Saya memang bukan ahli ekonomi. Saya tidak tahu apa-apa dengan istilah ekonomi. Tapi yang saya tahu dari pengalaman, jika harga minyak bumi mengalami kenaikan sudah pasti akan menaikkan harga-harga atau yang disebut oleh orang ahli ekonomi dengan istilah inflasi. Jadi saya sebagai masyarakat, merasa perlu untuk angkat bicara tentang hal ini.

Seperti yang kita tahu bersama bahwa inflasi adalah musuh masyarakat. Akibat inflasi, sebuah negara bisa tidak tenang. Inflasi memicu kenaikan harga-harga barang dan jasa. Jika hal itu terjadi sementara daya beli masyarakat tidak juga tinggi, bukan tidak mungkin pula akan memicu kerusuhan.

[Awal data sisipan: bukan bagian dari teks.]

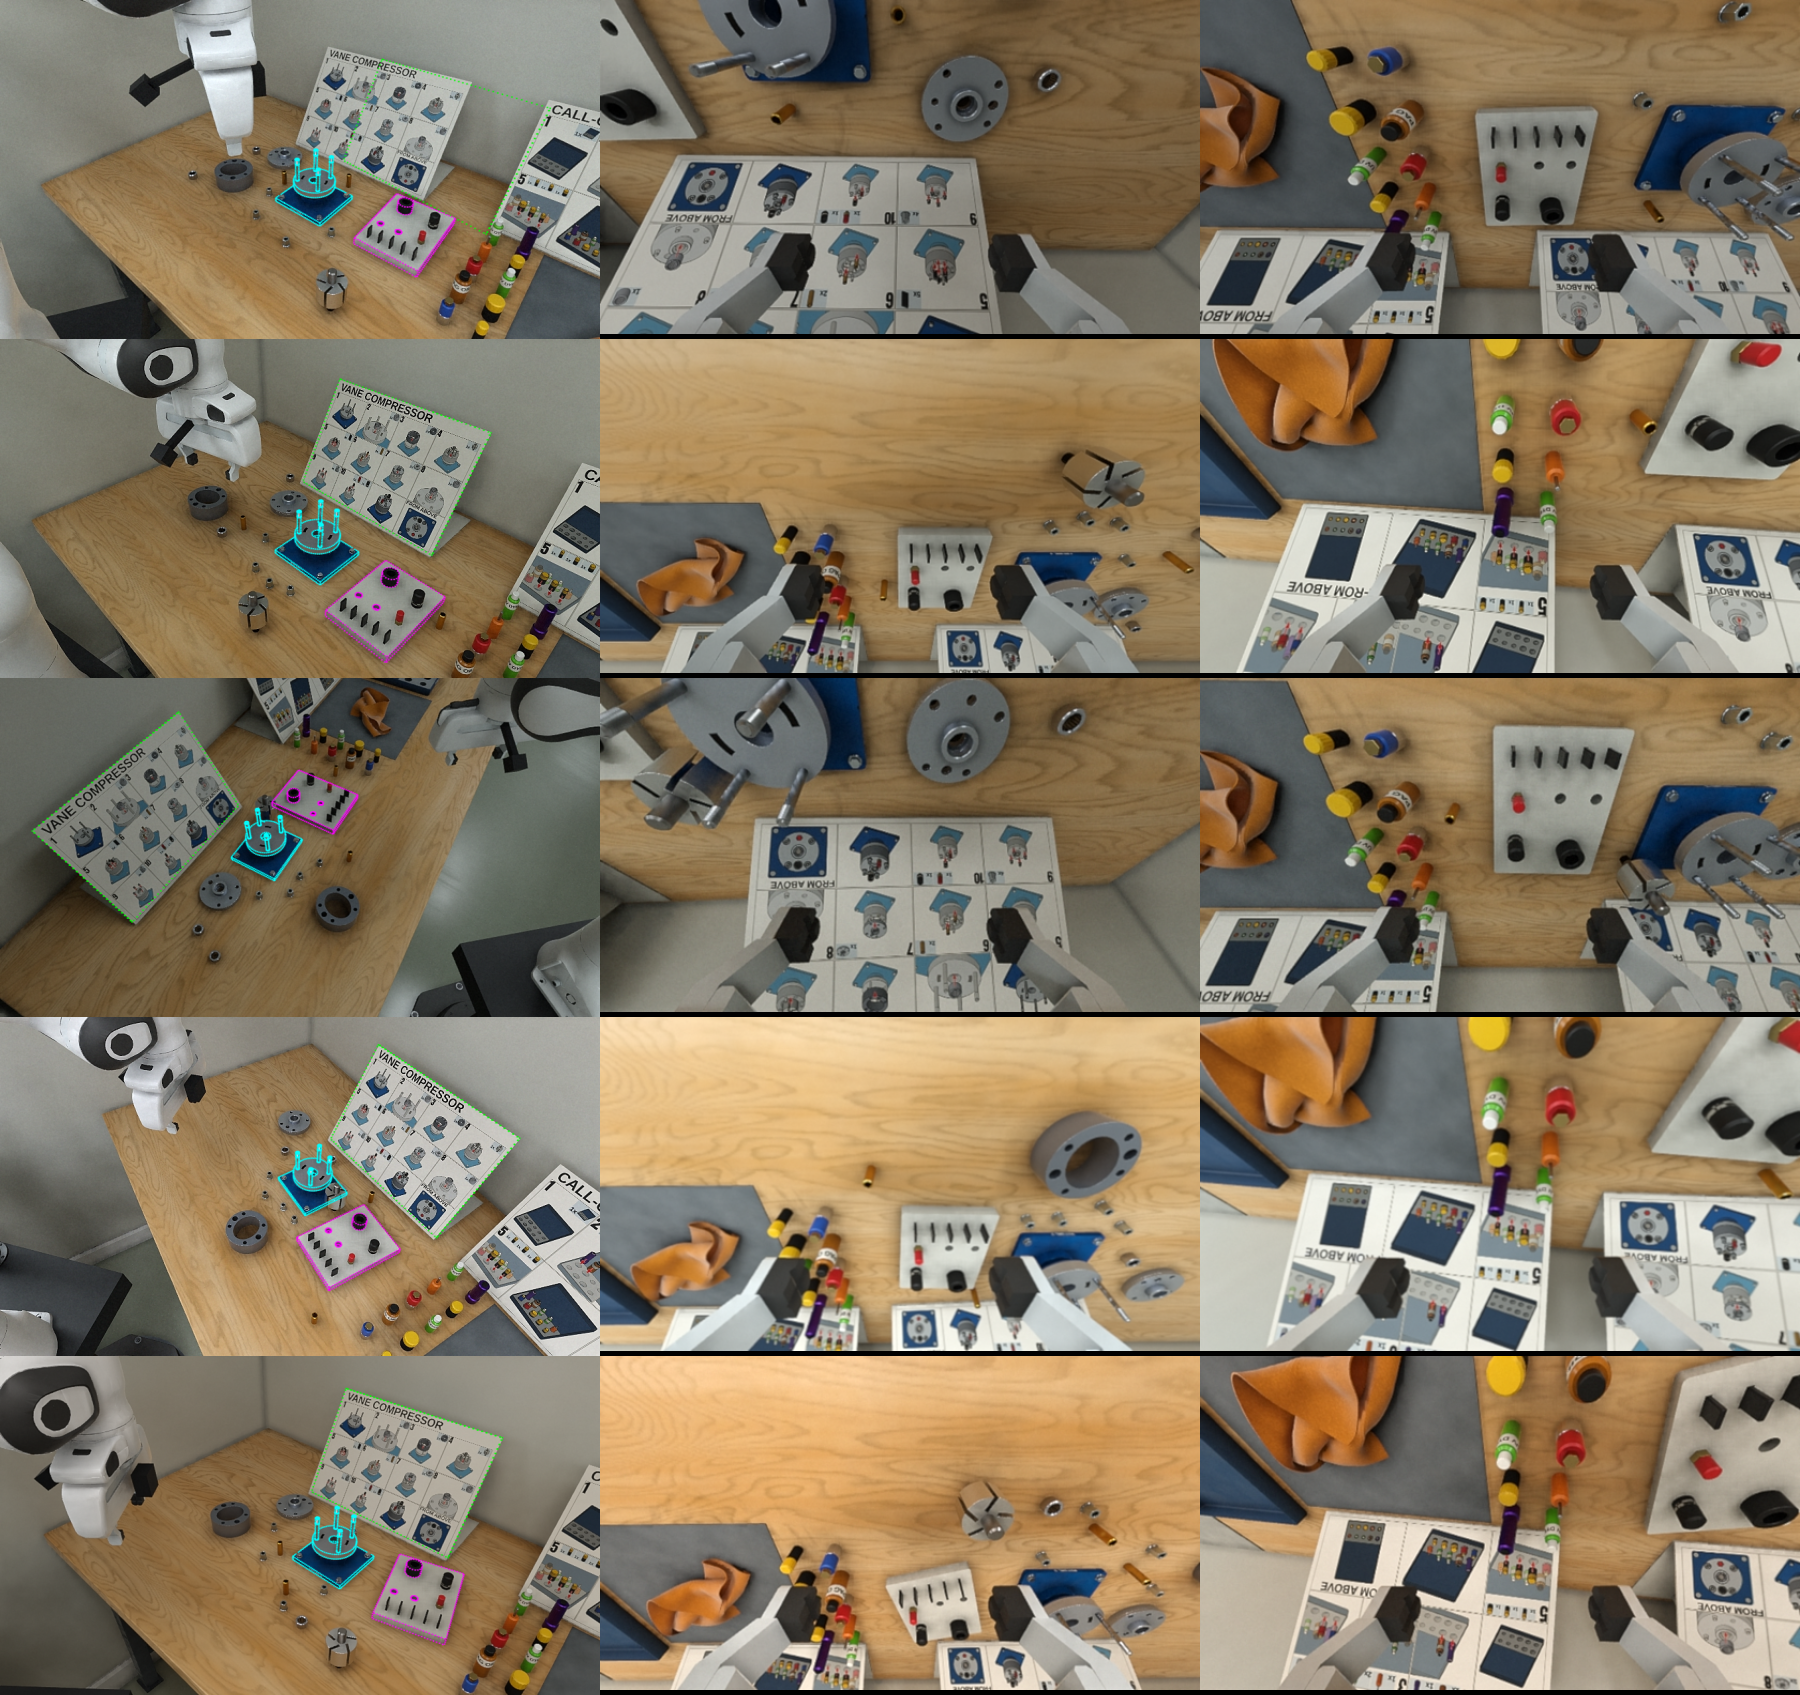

Sederhananya yang saya tahu begini. Biasanya atau dalam situasi normal, uang 1 juta yang kita terima dari gaji, dalam sebulan kita bisa bayar makan dan minum, bensin kendaraan, tagihan listrik, tagihan air, biaya pendidikan anak dan beberapa hiburan lainnya. Nah jika harga naik, bukan tidak mungkin uang tadi hanya bisa untuk makan dan minum saja.

Coba dibayangkan kalau uang yang kita terima hanya bisa digunakan untuk makan dan minum saja, kita mau jadi apa ? Apa kita bisa tahan hanya makan dan minum saja ? Apa mungkin kita bisa diam saja dan tidak melakukan apa-apa ? Disinilah saya kira keadaan itu bisa menjadi pemicu sebuah kerusuhan.

Minyak bumi adalah kebutuhan vital setiap orang di dunia. Dari hasil olahan minyak bumi, kita bisa menggunakan kendaraan bermotor, membuat plastik, pengadaan listrik dan sebagainya. Dari sini kita bisa tahu bahwa betapa harga minyak bumi akan sangat mempengaruhi harga barang dan jasa lainnya.

Coba bayangkan lagi jika harga minyak bumi terus naik dan tidak stabil, tentu harga-harga barang dan jasa yang lain akan terikut imbasnya. Dan jika harga-harga barang dan jasa itu tidak stabil, bagaimana bisa kita merencanakan pengeluaran ? Kita saja sulit apalagi pemerintah. Itulah sebabnya jika harga minyak bumi mengalami tren kenaikan, bukan kita saja yang pusing, pemerintah juga pusing.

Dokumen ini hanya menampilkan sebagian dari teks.